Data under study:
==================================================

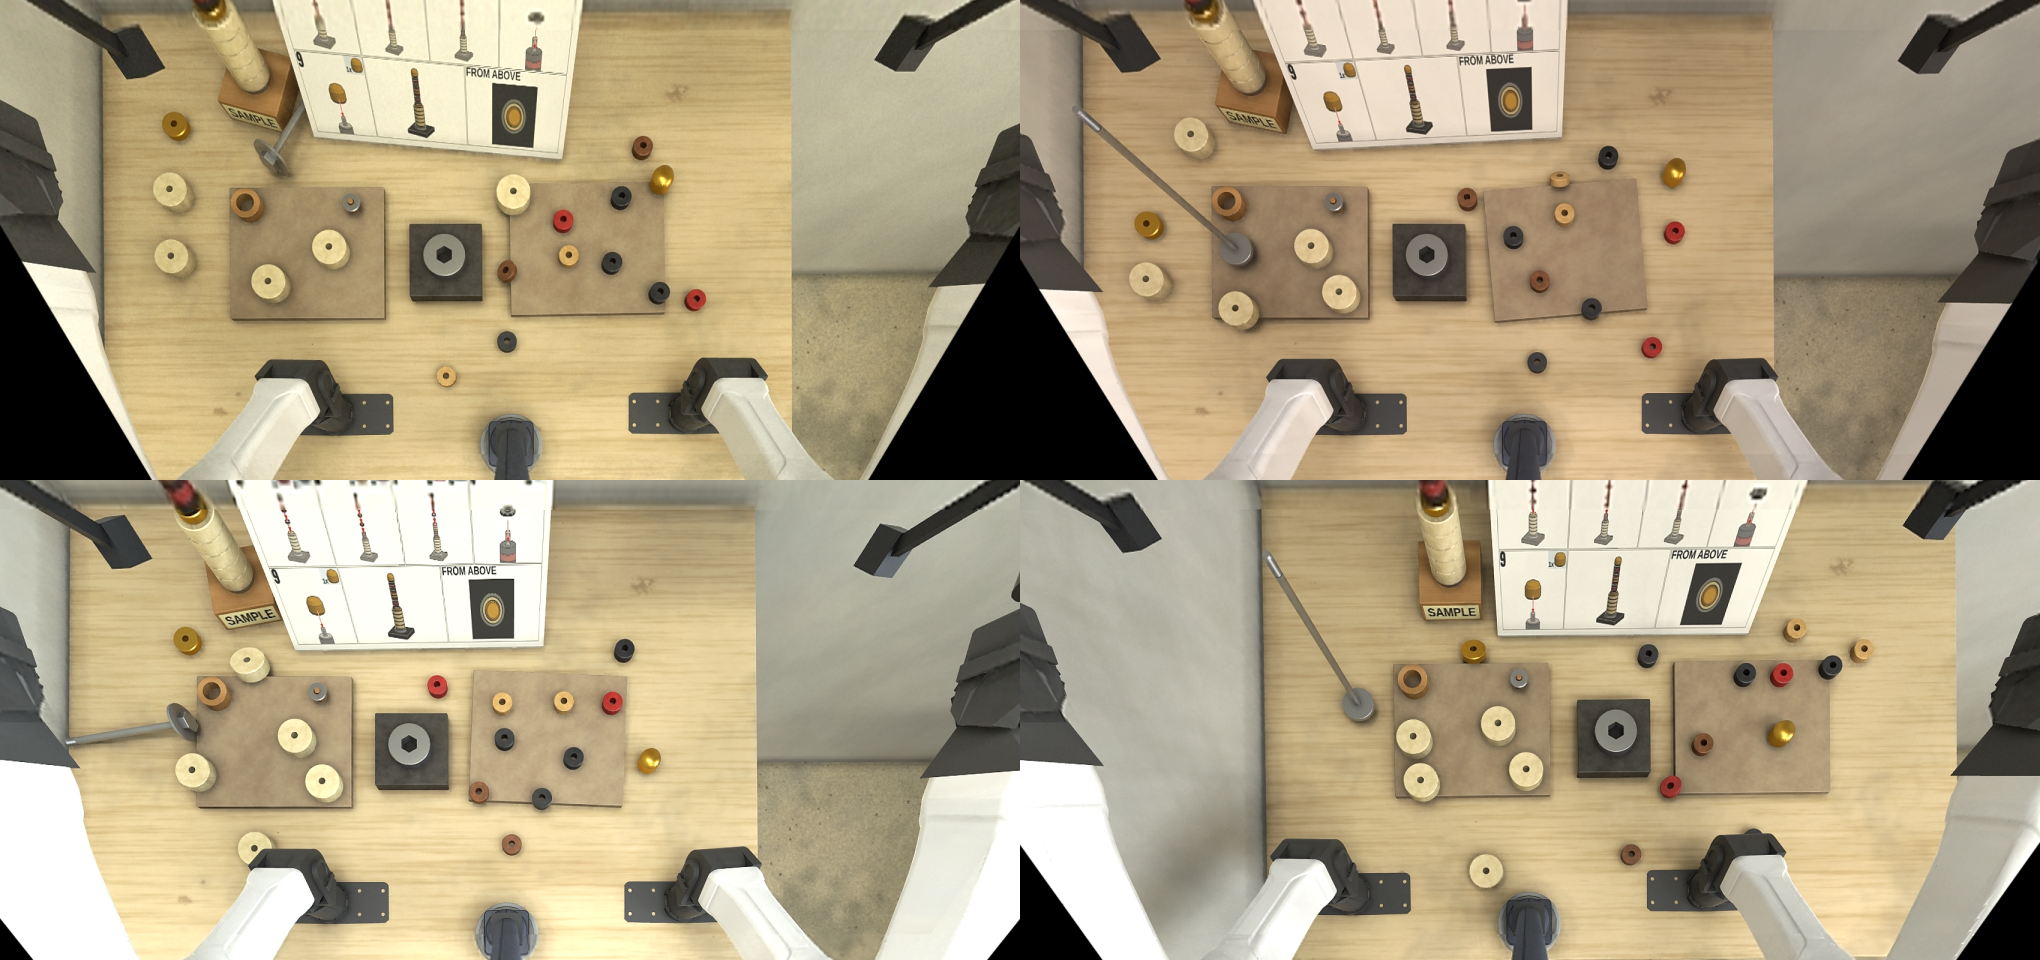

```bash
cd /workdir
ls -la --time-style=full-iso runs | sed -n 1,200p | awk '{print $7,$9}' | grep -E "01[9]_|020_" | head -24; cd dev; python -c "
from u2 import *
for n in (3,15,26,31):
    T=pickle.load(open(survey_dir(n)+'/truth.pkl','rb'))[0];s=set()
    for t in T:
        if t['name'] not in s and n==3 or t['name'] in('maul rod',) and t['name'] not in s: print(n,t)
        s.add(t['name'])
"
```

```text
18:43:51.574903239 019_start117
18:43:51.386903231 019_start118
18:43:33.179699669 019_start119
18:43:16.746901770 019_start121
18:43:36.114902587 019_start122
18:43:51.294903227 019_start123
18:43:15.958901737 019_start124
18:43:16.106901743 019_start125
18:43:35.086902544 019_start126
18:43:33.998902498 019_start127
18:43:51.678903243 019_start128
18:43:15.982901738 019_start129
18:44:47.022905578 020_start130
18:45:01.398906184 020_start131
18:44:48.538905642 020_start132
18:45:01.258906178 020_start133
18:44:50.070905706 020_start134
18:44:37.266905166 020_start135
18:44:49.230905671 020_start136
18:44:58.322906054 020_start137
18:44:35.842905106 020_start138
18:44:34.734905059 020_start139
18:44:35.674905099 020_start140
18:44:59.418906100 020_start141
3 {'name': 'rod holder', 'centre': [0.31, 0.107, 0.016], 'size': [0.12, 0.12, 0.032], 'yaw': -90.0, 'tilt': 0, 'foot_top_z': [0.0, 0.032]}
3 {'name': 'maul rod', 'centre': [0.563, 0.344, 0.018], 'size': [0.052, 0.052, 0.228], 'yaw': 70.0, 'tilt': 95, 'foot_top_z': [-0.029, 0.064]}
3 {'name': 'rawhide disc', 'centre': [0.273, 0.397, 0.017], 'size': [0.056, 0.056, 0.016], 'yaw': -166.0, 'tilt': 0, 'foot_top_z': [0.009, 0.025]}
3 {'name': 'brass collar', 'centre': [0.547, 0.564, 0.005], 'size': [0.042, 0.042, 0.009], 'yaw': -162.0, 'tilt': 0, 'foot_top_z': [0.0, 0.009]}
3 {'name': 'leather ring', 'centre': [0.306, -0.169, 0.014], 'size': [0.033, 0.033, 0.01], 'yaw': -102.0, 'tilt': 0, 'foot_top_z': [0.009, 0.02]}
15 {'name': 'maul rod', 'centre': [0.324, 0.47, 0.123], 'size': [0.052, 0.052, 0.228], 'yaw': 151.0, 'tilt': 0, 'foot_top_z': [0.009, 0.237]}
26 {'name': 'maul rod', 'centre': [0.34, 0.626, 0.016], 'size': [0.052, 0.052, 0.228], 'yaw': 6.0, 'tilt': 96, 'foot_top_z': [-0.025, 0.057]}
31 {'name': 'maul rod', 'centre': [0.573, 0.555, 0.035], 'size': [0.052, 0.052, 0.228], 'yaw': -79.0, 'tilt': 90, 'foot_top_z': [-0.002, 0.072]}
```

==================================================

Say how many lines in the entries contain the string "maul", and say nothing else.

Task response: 5